Mit Atomkraftwerk gegen Atomkraft: Jusos Heidelberg informieren die Bevölkerung

Veröffentlicht am 12.03.2012 in Jusos in Aktion

Am Sonntag, dem 11. März 2012, an dem sich die Reaktorkatastrophe von Fukushima zum ersten Mal jährt, informierten die Heidelberger Jusos die Bevölkerung auf dem Bismarckplatz zum Thema Kernkraft. Der mitgebrachte Meiler (siehe Bilder, klick!) erregte die nötige Aufmerksamkeit und so konnten die Jusos vor den Folgen der nuklearen Energieerzeugung warnen und für die globale Energiewende eintreten.

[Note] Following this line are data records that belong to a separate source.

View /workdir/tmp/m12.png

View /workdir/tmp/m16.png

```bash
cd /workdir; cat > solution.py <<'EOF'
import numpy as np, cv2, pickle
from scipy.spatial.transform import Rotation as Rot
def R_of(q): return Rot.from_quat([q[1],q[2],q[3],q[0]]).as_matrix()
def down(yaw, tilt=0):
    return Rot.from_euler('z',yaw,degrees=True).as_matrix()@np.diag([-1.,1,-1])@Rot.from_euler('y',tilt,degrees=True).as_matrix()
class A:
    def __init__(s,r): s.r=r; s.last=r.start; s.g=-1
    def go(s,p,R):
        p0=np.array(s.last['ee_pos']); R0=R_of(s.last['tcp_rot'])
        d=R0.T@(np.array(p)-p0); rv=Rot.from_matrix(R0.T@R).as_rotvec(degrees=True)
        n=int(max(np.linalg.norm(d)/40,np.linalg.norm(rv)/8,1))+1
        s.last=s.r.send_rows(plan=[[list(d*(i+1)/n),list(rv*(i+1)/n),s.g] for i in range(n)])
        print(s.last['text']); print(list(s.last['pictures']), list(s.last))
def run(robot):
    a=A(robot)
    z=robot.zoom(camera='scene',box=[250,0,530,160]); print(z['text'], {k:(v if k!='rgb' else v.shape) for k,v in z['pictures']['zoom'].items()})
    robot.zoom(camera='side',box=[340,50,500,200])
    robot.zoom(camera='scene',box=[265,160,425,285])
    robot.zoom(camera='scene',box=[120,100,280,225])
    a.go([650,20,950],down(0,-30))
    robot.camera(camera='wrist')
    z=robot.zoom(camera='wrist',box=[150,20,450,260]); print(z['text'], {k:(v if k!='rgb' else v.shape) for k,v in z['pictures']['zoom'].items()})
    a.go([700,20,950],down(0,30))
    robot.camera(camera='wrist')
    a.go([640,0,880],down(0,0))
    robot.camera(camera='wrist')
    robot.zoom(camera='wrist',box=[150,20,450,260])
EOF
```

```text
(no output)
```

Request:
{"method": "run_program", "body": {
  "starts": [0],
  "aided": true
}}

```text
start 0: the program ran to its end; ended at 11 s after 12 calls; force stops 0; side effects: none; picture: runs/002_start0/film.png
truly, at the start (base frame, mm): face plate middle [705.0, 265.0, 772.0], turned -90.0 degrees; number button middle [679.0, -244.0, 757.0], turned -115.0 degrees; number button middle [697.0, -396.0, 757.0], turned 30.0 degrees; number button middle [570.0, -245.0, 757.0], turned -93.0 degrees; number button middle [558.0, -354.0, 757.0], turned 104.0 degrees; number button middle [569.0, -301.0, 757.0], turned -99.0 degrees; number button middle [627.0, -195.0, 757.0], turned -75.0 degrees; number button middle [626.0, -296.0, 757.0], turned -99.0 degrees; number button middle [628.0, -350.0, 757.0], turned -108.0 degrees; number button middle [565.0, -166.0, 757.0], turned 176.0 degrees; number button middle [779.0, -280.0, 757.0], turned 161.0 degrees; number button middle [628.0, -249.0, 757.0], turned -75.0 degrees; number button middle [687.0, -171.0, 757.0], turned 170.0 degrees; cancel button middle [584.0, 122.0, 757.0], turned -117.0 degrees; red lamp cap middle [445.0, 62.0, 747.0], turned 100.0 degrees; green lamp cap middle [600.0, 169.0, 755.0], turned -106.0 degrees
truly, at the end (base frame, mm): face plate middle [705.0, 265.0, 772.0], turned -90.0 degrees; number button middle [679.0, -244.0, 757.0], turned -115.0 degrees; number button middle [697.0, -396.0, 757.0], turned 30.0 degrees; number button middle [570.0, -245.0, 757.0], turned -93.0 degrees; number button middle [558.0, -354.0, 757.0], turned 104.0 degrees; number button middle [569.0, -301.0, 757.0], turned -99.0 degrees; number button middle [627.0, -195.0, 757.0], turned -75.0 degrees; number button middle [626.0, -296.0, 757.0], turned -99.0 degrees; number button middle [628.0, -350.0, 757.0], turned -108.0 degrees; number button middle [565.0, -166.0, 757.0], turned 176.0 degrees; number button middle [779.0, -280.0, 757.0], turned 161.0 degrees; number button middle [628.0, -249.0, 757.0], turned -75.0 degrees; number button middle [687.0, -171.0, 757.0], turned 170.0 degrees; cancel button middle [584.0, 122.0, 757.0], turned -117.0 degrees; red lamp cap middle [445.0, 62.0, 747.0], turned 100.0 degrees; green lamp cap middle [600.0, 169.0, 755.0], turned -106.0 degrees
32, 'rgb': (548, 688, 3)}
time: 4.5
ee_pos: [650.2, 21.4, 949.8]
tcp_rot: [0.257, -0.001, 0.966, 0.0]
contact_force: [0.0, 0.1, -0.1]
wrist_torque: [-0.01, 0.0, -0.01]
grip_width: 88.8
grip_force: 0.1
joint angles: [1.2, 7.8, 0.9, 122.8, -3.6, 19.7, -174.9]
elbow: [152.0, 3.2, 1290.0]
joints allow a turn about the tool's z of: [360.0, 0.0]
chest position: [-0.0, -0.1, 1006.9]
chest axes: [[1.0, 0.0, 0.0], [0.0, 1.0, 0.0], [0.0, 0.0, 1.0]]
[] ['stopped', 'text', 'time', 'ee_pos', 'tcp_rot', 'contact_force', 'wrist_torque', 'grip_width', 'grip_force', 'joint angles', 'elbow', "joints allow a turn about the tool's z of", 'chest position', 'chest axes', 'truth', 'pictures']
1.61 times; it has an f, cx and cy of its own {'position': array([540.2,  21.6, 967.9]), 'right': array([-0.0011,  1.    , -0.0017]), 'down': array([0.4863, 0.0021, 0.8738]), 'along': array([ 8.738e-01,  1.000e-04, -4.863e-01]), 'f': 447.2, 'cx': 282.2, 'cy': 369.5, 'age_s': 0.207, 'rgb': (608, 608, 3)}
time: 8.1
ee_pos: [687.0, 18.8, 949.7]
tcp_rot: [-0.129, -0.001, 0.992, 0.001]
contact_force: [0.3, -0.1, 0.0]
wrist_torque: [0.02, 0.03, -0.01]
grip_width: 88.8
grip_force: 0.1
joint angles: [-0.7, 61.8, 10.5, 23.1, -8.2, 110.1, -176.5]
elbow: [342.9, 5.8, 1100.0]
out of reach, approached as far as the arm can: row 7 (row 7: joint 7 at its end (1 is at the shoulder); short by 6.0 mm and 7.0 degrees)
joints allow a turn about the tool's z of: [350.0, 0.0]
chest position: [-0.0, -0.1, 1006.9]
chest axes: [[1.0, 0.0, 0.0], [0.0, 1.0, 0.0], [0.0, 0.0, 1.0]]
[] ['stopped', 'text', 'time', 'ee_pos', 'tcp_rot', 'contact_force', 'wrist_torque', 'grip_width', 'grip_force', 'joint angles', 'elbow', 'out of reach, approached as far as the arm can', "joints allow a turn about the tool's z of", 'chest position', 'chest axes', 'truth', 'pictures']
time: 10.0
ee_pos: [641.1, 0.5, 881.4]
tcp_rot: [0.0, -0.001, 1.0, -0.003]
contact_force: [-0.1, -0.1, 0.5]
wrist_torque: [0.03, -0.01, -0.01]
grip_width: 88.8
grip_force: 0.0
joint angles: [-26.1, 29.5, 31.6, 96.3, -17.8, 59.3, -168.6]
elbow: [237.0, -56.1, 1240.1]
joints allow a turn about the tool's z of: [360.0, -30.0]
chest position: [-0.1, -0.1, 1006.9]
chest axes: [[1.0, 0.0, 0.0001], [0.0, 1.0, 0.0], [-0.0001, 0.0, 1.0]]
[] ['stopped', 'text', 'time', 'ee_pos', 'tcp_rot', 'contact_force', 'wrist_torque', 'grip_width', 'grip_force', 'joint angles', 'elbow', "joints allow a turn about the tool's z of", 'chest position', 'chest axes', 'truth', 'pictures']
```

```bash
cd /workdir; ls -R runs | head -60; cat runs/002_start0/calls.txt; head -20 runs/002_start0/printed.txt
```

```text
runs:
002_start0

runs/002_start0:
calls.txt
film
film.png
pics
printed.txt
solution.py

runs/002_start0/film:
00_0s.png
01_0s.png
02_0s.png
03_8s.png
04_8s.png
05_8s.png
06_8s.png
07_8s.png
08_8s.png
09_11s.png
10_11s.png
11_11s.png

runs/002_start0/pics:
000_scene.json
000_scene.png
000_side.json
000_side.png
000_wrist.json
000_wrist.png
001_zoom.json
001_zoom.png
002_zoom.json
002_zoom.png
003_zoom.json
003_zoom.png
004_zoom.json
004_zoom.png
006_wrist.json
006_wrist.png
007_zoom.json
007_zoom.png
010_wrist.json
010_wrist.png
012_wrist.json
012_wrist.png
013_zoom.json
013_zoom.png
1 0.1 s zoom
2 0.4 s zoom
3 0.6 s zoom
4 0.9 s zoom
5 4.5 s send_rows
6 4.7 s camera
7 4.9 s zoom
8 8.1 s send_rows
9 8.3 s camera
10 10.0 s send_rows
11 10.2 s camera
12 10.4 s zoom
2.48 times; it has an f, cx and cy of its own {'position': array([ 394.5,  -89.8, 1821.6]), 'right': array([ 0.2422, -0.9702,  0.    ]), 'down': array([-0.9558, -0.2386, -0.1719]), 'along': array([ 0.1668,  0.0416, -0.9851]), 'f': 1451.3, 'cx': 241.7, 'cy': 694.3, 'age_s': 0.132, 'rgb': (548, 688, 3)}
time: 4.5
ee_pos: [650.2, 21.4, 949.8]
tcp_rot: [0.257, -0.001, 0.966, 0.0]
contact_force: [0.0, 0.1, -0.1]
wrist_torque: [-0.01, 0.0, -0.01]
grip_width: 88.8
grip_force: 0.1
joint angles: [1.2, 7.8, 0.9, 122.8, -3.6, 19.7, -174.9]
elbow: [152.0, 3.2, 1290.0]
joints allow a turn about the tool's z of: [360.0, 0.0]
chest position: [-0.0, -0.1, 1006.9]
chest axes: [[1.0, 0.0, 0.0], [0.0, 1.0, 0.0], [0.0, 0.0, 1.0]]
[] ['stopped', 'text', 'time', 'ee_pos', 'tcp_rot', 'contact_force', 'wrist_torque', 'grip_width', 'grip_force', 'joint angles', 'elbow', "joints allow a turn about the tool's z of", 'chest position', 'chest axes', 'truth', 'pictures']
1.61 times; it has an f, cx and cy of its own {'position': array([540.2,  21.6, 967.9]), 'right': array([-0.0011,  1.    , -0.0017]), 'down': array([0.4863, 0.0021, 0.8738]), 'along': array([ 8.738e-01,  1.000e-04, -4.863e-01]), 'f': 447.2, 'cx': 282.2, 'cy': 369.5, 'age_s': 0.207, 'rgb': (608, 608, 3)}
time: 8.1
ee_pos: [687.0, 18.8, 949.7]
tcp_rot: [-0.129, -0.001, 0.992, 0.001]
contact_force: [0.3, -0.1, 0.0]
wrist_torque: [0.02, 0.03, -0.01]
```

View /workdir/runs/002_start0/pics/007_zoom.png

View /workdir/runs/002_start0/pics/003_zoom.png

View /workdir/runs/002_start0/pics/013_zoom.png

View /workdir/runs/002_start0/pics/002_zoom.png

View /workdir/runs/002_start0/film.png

Den meisten Menschen, die an diesem Tag den Bismarckplatz überquerten, stach sofort das Atomkraftwerk der Jusos und der verstreute Atommüll ins Auge. Das Sperrholzabbild und die gelben Atommüllfässer erwiesen sich jedoch bei näherer Begutachtung als ungefährlich – im Gegensatz zu den 440 echten Reaktoren, verteilt über den gesamten Globus. Die Jusos verteilten Inhaltsflyer mit dem Titel „Atomkraft überall abschalten“ und erörterten mit den anwesenden Menschen die Vor- und Nachteile der nuklearen Energieerzeugung. So vertieften die Jusos mit der Bevölkerung bekannte Gefahren, wie beispielsweise das Lagerproblem des sich bereits angesammelten, hochradioaktiven Abfalls von weltweit ca. 300.000 Tonnen oder die Sicherheitsrisiken von Kernkraftwerken. Andere Nachteile konnten die Jusos offenlegen: dass der Abbau von Uranerz oftmals mit schwerwiegenden gesundheitlichen Problemen für die Arbeiterinnen und Arbeiter in den Minen verbunden ist, war wenigen bekannt. Im Laufe des Tages zeigte sich, dass nicht nur die Jusos, sondern auch die Mehrheit der anwesenden Menschen fand, dass die Kosten von Kernkraft dem Nutzen bei weitem überlegen sind. Viele teilten die Meinung der Jusos, dass der Energiehunger der Industrieländer keine Ausrede dafür sein darf, Kernkraftwerke sowie den gefahrvollen Uranabbau als alternativlos hinzustellen. Dass diese Probleme nationalstaatliche Kompetenzen überschreiten, bewirkt möglicherweise ein Gefühl der Handlungsunfähigkeit. Angesichts verlängerter Laufzeiten, neuer Baugenehmigungen für Reaktoren und organisierter Behinderung des Ausbaus regenerativer Energien wünschen sich die Jusos deshalb ein internationales Auftreten der Bundesregierung als Verfechterin der Energiewende. Die Heidelberger Jusos konnten am Sonntag also erfolgreich ihren Informationsstand nutzen, um auf lokaler Ebene Menschen über das globale Problem 'Kernkraft' tiefergehend zu informieren und die Wichtigkeit des Einsatzes eines/einer Jeden für eine nachhaltige und gerechte Welt herauszustellen. (jo)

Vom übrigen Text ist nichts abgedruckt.